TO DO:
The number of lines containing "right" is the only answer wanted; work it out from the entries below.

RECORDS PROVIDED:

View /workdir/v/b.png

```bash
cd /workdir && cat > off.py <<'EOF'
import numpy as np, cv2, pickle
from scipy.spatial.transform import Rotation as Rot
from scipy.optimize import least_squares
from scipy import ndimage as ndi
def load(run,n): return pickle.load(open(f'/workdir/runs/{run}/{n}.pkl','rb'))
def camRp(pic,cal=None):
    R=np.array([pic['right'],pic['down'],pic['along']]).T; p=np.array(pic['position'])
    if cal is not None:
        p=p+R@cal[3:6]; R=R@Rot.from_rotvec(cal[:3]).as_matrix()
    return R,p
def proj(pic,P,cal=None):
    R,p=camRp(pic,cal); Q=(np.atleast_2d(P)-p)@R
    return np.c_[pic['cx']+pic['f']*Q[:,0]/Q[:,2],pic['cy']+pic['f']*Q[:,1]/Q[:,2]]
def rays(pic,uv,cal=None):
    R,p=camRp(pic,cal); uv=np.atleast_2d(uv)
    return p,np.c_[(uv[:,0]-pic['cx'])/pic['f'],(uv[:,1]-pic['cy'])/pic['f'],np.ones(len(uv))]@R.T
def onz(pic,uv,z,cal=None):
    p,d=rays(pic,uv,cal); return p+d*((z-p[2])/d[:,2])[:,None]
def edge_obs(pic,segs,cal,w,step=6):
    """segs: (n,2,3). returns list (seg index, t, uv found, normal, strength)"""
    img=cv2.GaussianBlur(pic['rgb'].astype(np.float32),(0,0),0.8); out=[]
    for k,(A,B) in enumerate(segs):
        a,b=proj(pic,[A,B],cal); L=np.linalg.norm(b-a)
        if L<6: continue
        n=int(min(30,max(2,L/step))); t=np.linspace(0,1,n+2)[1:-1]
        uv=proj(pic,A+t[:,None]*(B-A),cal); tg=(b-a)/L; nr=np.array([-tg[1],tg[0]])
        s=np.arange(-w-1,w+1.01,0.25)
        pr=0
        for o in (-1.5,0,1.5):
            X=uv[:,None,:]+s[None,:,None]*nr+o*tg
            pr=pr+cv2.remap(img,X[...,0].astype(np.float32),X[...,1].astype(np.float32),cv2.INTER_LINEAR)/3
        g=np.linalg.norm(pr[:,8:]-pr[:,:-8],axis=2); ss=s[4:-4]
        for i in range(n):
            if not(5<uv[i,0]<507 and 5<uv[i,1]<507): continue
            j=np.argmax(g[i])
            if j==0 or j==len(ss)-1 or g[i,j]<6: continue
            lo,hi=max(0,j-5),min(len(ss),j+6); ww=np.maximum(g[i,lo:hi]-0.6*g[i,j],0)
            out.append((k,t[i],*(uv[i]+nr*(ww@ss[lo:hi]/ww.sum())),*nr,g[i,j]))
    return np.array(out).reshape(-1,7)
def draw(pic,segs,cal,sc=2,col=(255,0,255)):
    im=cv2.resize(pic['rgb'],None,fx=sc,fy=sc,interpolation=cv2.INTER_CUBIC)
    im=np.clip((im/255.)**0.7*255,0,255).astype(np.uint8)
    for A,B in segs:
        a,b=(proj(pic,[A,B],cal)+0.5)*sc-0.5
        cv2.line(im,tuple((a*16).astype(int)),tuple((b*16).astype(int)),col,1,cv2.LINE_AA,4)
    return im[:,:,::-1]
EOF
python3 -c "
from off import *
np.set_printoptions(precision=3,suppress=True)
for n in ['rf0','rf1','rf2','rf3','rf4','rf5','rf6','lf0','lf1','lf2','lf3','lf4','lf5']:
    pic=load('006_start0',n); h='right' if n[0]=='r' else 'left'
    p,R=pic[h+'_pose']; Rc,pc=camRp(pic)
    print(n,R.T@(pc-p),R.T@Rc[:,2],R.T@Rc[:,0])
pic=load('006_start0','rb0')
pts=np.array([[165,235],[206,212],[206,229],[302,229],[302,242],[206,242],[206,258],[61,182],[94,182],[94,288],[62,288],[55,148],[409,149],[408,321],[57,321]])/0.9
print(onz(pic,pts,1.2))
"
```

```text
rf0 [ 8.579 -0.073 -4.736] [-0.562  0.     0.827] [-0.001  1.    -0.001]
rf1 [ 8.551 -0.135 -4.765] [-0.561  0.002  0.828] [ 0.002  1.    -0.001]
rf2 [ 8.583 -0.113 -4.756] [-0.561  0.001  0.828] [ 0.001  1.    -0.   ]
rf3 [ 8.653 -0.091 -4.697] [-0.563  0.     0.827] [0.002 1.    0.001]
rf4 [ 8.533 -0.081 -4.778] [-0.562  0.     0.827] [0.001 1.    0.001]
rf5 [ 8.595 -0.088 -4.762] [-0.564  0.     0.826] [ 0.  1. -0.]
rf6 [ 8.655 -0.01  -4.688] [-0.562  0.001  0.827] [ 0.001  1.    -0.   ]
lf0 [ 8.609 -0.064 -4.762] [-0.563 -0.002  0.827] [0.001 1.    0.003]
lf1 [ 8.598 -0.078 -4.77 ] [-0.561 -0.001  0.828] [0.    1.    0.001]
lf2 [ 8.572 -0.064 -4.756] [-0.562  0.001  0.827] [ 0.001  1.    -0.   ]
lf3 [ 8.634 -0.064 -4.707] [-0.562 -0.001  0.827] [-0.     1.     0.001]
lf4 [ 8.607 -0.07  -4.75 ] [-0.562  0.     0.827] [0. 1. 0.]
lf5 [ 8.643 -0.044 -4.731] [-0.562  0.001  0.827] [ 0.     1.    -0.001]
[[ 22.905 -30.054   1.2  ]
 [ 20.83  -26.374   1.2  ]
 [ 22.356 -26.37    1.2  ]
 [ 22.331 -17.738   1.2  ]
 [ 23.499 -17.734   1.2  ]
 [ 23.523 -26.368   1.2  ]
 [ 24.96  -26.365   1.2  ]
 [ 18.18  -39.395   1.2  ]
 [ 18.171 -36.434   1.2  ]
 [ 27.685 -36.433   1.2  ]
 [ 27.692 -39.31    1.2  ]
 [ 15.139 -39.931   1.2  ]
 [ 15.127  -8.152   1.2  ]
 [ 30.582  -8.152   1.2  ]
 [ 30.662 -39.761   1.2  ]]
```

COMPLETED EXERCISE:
2